Peringatan World Pharmacist Day 2024
Latar belakang sejarah World Pharmacist Day
Hari Apoteker Sedunia diperingati setiap tanggal 25 September. Perayaan ini digagas oleh Federasi Farmasi Internasional (FIP) pada tahun 2009 dalam sebuah konferensi di Istanbul, Turki. Tujuan utama dari perayaan ini adalah untuk meningkatkan kesadaran masyarakat akan peran penting apoteker dalam menjaga kesehatan masyarakat.
Pemilihan tanggal 25 September sebagai Hari Apoteker Sedunia memiliki makna khusus. Tanggal tersebut bertepatan dengan hari berdirinya FIP, yaitu pada tanggal 25 September 1912. Dengan demikian, perayaan Hari Apoteker Sedunia sekaligus menjadi bentuk penghormatan terhadap organisasi yang telah banyak berkontribusi bagi perkembangan profesi farmasi di dunia.
Tema untuk Hari Apoteker Sedunia 2024
Tema Hari Apoteker Sedunia (WPD) 2024 adalah “Apoteker: Memenuhi Kebutuhan Kesehatan Global,” yang menyoroti peran penting apoteker dalam kesehatan masyarakat. Tema ini berfungsi sebagai pengingat akan pentingnya apoteker dalam menyediakan layanan kesehatan penting bagi masyarakat di seluruh dunia. Dengan berfokus pada kebutuhan kesehatan global, tema ini menekankan perlunya apoteker untuk terlibat aktif dalam promosi kesehatan, pencegahan penyakit, dan manajemen pengobatan, sehingga berkontribusi pada hasil kesehatan yang lebih baik bagi pasien.
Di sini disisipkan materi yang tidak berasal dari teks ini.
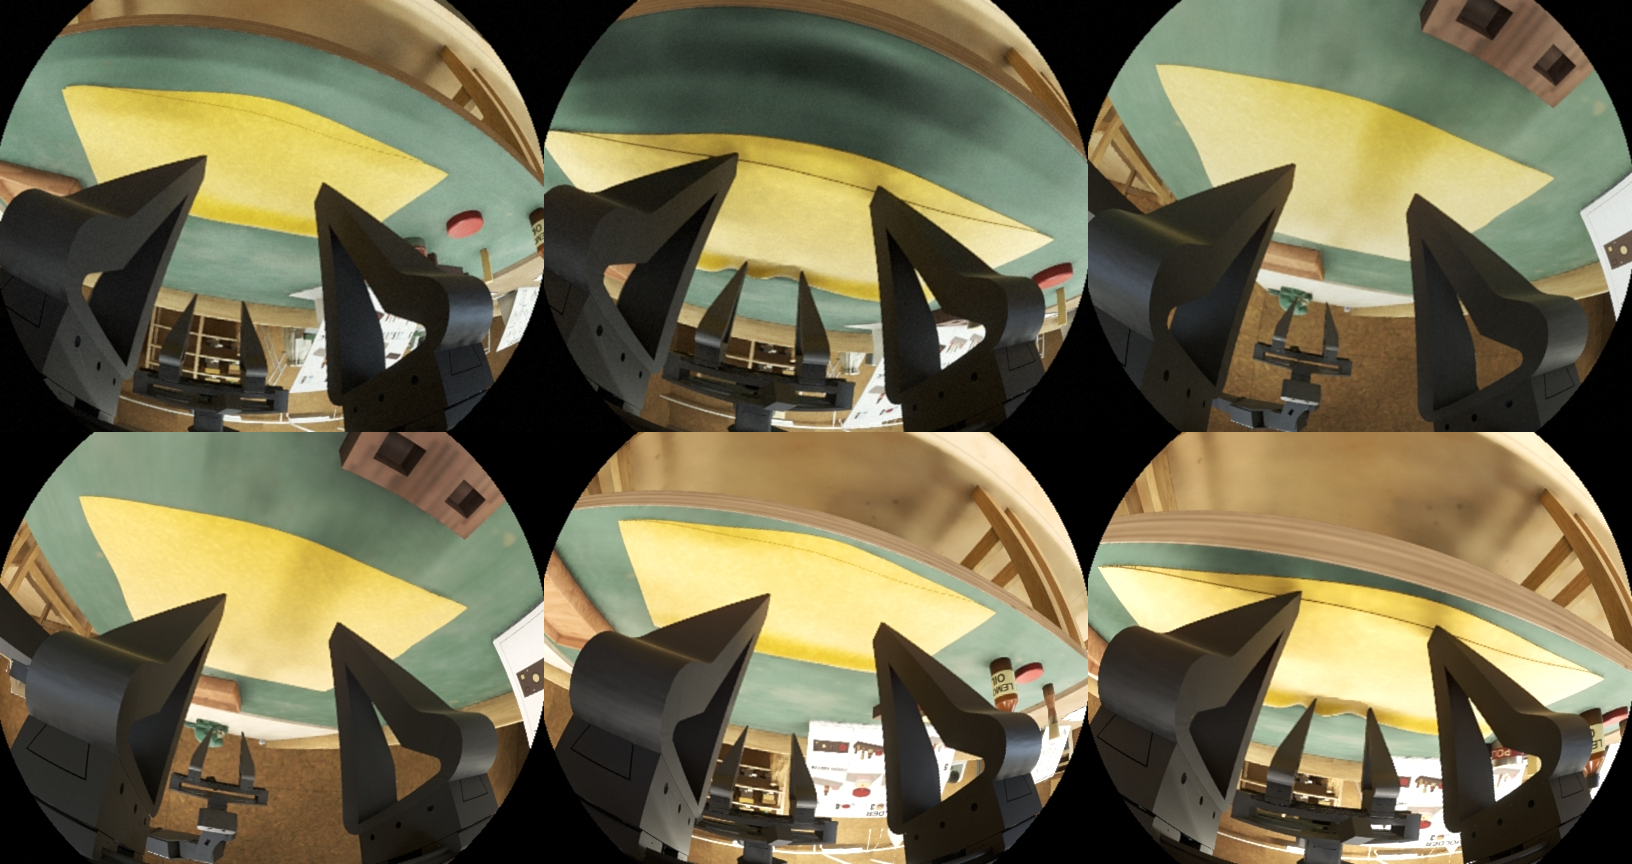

Lebih jauh, tema ini mendorong kolaborasi di antara para profesional kesehatan untuk mengatasi tantangan kesehatan yang mendesak dan meningkatkan akses ke obat-obatan dan layanan penting.
Peran apoteker dalam perawatan kesehatan
Apoteker memainkan peran penting dalam perawatan dan keselamatan pasien, bertindak sebagai tenaga kesehatan yang mudah diakses yang menyediakan layanan penting bagi masyarakat. Keahlian mereka dalam manajemen pengobatan memungkinkan mereka untuk memastikan bahwa pasien menerima pengobatan, dosis, dan metode pemberian yang tepat, yang sangat penting untuk mencegah kesalahan pengobatan. Selain itu, apoteker sering melakukan tinjauan pengobatan dan sesi konseling pasien; interaksi ini dapat menghasilkan hasil kesehatan yang lebih baik dengan meningkatkan kepatuhan terhadap terapi yang diresepkan. Dengan melibatkan pasien secara aktif, apoteker dapat mengidentifikasi potensi interaksi obat dan kontraindikasi, sehingga menjaga kesehatan pasien. Pendekatan proaktif ini tidak hanya meningkatkan kemanjuran terapeutik tetapi juga secara signifikan mengurangi risiko kejadian obat yang merugikan, memperkuat peran apoteker sebagai pemain kunci dalam keselamatan perawatan kesehatan.
Kolaborasi dengan profesional layanan kesehatan lainnya merupakan aspek penting lainnya dari peran apoteker dalam layanan kesehatan. Apoteker bekerja sama dengan dokter, perawat, dan penyedia layanan kesehatan lainnya untuk menciptakan pendekatan yang komprehensif terhadap perawatan pasien. Kerja sama tim multidisiplin ini sangat penting untuk mengatasi masalah kesehatan yang kompleks dan memastikan bahwa pasien menerima perawatan holistik. Dengan berpartisipasi dalam perjanjian praktik kolaboratif, apoteker dapat menyediakan manajemen terapi pengobatan, imunisasi, dan pemeriksaan kesehatan, sehingga memperluas pengaruh mereka dalam manajemen kesehatan pasien. Lebih jauh, inisiatif seperti Hari Apoteker Sedunia mempromosikan kolaborasi ini, yang menciptakan peluang bagi apoteker untuk terlibat dengan masyarakat dan profesional kesehatan lainnya untuk meningkatkan kesadaran tentang pentingnya keamanan pengobatan dan praktik kesehatan yang efektif. Semangat kolaboratif ini pada akhirnya berkontribusi pada lingkungan yang lebih sehat dan hasil pasien yang lebih baik.